There's that thread of both and yep that I've been watching unfold as you been talking about this and listening to you now talk about this, that like all of these things get to be true at the same time.

Hmm, yeah, they have to be.

They have to they have to be because they are right like this, this is enough for like discussion, like exactly, there's this allowing that this is actually the way that things are, that both and is the state of existence.

It's a place for us to be kind to ourselves. It's an opportunity for us to be gentle with ourselves. And when we condemn ourselves to say, but it's this, we can say, and what else is it? And where else is their goodness? And where else is their relief? And where else is their possibility? It's it's really a practice of kindness to ourselves when we give enough nuance and breath to a conversation to be both and and that also allows us to lean into one or another whenever we want, knowing that there's the ebb and flow that you'll go to the other side at some point. So when I feel, you know, whatever shame I feel about the relief, I feel because I no longer have this sick mother to have to worry about and have a loop of concern in my head at all times. I can like actually rest with that relief because I know that probably in about two point five days, I'm going to be on the floor crying about the fact that she's not here. So yes, it gives a bit of kindness to ourselves to be able to move through what grief is when we acknowledge and lean into the both.

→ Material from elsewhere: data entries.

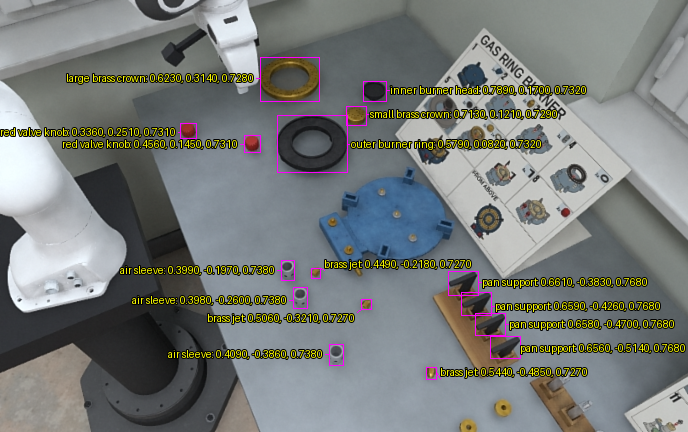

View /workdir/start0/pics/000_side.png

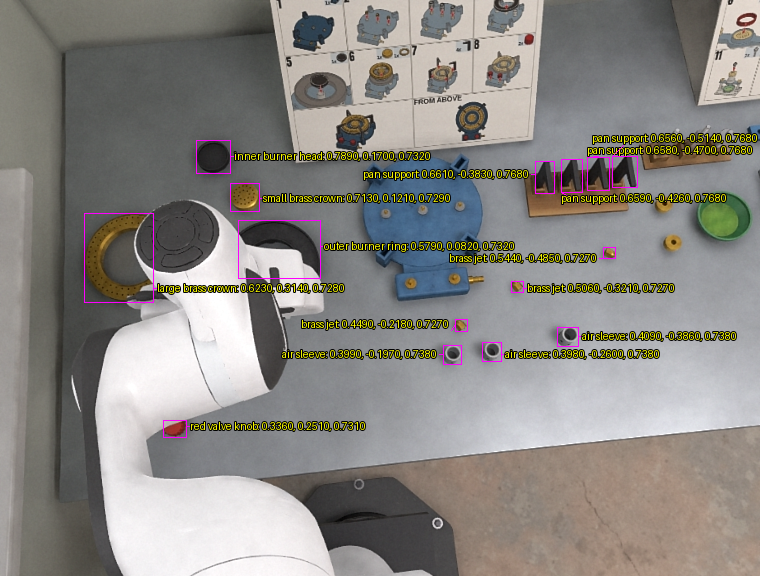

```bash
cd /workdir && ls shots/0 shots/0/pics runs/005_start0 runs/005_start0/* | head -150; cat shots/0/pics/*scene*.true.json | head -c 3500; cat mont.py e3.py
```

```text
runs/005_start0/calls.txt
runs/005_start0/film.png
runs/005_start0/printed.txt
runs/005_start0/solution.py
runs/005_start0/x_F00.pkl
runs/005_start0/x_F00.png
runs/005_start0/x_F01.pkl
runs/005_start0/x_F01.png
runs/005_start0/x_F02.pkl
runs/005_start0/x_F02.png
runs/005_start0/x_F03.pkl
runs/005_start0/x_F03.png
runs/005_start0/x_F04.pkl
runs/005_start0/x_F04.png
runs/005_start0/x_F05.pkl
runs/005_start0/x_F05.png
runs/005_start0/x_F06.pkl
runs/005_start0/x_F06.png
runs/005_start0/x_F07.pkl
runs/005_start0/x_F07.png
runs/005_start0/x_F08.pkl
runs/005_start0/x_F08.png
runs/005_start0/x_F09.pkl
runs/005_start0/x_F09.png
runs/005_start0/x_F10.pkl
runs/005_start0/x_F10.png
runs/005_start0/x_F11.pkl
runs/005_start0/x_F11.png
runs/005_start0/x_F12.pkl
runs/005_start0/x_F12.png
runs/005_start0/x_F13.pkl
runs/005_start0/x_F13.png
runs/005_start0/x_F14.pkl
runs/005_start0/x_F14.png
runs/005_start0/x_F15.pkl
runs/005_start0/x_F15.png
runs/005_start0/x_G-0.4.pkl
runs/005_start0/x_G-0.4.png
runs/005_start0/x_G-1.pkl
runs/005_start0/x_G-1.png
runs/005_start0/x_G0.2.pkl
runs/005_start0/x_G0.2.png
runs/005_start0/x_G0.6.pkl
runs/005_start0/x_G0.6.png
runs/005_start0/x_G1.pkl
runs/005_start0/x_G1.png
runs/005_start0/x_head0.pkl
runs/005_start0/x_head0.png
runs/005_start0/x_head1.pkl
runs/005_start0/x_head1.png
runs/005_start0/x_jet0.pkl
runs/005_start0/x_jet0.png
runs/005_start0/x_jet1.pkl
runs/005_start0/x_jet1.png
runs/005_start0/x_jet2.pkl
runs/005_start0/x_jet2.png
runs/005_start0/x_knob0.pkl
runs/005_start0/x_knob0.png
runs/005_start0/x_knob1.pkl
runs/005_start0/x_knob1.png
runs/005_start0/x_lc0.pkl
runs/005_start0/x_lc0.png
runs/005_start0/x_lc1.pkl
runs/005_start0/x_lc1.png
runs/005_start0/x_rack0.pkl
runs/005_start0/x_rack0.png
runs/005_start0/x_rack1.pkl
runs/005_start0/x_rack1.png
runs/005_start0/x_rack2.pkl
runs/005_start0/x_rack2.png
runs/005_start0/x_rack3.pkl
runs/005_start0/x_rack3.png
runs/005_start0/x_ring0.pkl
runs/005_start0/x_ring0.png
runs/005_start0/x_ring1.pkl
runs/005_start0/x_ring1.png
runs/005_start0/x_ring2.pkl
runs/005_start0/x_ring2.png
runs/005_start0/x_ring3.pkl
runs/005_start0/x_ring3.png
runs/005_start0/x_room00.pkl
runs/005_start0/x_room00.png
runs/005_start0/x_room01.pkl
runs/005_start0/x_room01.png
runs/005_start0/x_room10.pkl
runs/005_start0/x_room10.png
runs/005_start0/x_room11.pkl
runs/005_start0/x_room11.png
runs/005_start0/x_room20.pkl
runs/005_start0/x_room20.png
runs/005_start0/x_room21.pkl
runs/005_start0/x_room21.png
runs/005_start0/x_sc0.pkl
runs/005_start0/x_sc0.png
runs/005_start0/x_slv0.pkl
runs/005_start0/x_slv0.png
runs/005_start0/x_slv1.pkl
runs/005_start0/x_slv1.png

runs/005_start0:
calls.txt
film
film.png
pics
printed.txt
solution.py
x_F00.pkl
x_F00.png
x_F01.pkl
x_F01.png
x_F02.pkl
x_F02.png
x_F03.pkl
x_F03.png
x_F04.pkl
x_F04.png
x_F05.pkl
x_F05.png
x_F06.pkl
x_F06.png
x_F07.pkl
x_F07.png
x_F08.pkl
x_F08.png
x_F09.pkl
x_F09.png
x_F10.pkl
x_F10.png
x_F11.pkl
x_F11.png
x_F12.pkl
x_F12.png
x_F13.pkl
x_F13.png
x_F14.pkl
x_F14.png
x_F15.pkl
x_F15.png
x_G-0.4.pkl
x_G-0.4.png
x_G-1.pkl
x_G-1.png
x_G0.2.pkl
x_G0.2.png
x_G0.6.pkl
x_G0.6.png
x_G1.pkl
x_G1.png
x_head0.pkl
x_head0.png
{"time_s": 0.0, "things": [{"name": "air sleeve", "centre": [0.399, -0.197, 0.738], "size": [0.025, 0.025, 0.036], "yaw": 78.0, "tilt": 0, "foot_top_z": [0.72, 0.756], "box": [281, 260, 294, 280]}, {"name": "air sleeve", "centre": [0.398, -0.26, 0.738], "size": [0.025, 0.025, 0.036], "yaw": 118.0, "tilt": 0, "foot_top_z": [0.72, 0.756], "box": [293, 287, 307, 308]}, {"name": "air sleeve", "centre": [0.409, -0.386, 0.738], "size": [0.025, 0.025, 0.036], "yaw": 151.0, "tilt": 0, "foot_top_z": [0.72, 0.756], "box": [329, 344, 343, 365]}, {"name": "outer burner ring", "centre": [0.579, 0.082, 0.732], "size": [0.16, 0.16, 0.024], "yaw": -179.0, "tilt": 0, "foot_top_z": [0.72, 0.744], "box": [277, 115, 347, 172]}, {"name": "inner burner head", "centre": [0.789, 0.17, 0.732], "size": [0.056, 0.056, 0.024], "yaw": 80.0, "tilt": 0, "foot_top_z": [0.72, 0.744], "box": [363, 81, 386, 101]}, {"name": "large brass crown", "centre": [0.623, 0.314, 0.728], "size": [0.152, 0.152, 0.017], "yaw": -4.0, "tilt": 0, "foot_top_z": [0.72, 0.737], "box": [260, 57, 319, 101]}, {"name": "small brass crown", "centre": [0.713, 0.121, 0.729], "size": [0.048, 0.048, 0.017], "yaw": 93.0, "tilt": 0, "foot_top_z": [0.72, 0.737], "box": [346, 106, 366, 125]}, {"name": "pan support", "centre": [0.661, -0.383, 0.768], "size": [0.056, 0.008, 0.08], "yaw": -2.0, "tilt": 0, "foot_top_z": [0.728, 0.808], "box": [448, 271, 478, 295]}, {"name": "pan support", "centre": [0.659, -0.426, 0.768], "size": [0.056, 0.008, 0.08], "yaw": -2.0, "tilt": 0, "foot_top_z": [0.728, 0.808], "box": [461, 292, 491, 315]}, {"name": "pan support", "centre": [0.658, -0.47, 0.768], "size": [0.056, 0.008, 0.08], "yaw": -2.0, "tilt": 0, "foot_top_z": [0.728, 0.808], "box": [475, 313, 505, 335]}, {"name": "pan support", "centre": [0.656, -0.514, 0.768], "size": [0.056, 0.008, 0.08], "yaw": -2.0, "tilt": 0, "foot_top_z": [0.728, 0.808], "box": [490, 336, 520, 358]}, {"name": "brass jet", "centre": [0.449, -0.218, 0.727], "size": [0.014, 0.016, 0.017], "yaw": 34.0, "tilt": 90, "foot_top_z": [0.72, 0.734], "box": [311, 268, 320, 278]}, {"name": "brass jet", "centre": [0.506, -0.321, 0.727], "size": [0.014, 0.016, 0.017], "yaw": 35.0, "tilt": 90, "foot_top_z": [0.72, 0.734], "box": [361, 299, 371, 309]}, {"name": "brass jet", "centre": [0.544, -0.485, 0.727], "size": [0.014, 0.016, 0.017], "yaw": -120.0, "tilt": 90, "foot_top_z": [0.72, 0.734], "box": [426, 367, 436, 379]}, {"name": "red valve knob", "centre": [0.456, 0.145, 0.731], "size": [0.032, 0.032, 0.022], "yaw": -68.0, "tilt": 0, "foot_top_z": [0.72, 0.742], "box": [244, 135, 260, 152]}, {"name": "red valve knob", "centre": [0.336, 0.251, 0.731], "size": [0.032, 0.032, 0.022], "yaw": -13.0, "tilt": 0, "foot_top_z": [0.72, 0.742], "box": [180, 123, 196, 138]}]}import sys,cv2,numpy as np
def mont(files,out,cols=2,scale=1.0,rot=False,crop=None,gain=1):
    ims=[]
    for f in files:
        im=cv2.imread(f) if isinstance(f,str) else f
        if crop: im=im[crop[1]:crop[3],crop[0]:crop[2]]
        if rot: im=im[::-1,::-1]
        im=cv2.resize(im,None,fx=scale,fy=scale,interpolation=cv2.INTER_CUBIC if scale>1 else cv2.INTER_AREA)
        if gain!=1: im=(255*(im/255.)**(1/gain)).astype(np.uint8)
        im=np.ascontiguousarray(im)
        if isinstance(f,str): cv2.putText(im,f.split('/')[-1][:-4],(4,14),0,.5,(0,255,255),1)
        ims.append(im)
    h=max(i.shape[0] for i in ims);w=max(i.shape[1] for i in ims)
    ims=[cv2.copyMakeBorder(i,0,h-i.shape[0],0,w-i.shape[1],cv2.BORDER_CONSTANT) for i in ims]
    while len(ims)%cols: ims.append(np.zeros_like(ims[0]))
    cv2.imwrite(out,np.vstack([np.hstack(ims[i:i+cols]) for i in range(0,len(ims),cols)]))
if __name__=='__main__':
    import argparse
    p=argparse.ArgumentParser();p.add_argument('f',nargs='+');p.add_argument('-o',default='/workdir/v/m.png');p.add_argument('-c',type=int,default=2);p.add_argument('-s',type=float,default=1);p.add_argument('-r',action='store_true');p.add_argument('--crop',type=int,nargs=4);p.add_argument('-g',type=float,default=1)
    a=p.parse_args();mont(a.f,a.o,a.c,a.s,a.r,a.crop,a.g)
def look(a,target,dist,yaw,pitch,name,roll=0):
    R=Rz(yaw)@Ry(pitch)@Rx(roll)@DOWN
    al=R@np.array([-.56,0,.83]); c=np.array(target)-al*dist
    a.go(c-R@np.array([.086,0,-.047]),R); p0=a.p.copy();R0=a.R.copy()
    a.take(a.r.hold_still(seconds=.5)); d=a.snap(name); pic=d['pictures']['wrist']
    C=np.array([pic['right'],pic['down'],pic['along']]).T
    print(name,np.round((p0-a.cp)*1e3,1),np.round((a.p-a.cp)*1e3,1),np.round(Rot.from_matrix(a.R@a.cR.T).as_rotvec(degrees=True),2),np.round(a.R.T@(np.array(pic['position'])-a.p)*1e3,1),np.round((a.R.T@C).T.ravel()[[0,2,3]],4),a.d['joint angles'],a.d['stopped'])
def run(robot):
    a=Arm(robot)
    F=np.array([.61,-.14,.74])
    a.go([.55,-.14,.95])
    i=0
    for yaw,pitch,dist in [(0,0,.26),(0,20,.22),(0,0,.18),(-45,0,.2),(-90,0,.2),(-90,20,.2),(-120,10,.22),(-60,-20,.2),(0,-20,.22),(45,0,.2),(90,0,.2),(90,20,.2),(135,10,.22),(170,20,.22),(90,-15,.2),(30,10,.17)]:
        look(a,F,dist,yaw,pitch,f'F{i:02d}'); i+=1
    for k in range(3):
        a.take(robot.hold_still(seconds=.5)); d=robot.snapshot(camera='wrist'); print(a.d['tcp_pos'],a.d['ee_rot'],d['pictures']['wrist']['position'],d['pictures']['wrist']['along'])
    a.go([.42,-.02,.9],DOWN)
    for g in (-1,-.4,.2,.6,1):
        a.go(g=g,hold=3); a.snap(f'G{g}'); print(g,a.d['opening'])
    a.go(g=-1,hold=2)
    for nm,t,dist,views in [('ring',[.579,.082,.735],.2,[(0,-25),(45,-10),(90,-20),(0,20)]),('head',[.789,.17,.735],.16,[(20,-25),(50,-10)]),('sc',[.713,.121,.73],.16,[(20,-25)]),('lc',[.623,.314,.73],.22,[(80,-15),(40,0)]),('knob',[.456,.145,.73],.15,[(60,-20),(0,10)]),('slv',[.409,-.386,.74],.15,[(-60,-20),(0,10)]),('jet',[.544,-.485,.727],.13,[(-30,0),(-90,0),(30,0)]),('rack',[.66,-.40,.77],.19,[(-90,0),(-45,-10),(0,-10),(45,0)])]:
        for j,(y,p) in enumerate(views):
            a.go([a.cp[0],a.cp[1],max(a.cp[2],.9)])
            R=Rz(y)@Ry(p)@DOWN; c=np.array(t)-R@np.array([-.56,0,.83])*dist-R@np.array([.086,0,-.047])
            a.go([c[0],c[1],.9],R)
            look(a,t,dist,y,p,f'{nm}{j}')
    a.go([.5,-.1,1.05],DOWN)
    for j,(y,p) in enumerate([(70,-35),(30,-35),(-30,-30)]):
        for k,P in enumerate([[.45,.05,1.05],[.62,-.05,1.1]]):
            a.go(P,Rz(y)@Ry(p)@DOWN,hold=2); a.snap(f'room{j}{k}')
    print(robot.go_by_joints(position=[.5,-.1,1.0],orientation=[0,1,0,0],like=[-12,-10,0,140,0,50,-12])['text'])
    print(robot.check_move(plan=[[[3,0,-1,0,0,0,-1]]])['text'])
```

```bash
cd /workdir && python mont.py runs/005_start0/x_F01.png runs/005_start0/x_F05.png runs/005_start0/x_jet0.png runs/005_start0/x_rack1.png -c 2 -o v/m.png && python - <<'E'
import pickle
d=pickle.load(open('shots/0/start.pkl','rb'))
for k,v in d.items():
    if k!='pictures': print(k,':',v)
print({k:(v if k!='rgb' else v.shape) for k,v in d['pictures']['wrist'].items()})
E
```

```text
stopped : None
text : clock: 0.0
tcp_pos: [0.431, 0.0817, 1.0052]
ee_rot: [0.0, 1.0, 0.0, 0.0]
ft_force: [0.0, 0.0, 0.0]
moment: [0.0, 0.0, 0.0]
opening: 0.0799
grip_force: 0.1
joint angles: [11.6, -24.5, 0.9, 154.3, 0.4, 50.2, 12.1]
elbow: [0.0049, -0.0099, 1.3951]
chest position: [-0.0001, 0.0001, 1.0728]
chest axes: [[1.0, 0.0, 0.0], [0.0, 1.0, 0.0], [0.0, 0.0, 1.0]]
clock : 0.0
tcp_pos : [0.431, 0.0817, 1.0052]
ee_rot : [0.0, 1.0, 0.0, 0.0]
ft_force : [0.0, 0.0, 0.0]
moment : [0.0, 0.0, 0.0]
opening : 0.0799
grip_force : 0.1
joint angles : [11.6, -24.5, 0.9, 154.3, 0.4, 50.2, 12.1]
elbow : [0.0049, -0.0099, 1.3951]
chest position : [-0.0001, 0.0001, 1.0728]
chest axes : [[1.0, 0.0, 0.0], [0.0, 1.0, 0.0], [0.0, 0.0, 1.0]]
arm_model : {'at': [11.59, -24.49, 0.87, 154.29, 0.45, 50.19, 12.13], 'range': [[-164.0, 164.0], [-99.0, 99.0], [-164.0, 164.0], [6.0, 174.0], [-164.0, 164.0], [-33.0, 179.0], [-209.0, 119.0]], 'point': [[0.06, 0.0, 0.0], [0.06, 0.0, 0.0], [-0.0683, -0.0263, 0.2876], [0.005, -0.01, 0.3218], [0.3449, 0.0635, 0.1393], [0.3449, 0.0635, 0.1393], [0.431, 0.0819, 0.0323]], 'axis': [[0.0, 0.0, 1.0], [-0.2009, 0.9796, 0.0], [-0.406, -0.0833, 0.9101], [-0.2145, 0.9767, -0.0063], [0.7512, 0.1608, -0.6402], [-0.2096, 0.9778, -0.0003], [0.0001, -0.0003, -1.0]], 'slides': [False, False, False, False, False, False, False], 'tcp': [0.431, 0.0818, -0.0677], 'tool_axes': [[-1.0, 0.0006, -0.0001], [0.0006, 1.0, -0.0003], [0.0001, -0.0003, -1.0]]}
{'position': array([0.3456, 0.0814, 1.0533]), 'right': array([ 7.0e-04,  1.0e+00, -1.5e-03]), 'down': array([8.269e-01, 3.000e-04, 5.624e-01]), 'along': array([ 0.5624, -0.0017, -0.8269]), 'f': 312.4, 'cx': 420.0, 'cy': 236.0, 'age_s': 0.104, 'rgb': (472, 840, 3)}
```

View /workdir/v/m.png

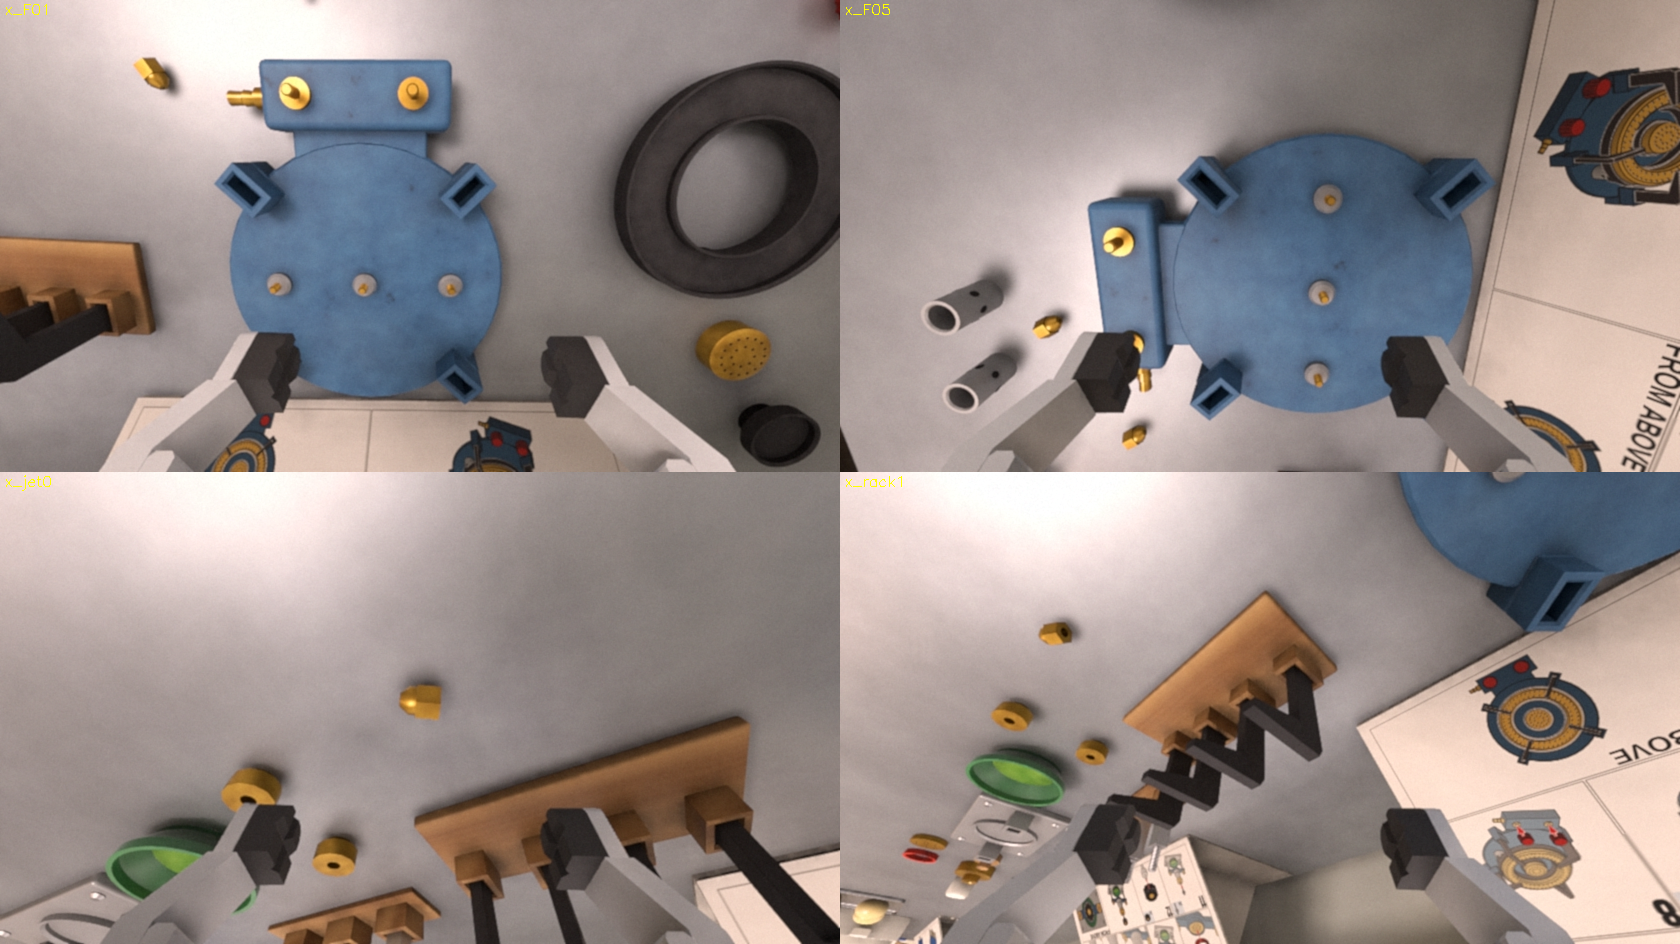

And yeah, I feel like so many people their first experience of allowing the both andness of life comes through an experience of loss. I feel like your kindness to self and your choosing of yourself predates your mom's loss. Though, Is that? Does that feel accurate?

I think so. It's so funny. I'm happy that I'm here during this conversation with you because it gives so many touch points for my childhood and for my grief in particular. And I was just going through a journal from college from two thousand and seven of mine, and I was like, oh, what was I thinking about? I kept a note of how I was feeling when I'd wake up in the morning, and I'm like, oh, I feel so sad today, Oh, I feel really good today, And so there seemed to be intention there around not just acknowledging the feeling, but recalibrating me towards something that might put me at a more comfortable, content easeful space. I wouldn't have had that language then, but I have it now, and I think that I did as a mode of survival, as a mode of survival, being hyper self aware in order to know what I need to meet my needs.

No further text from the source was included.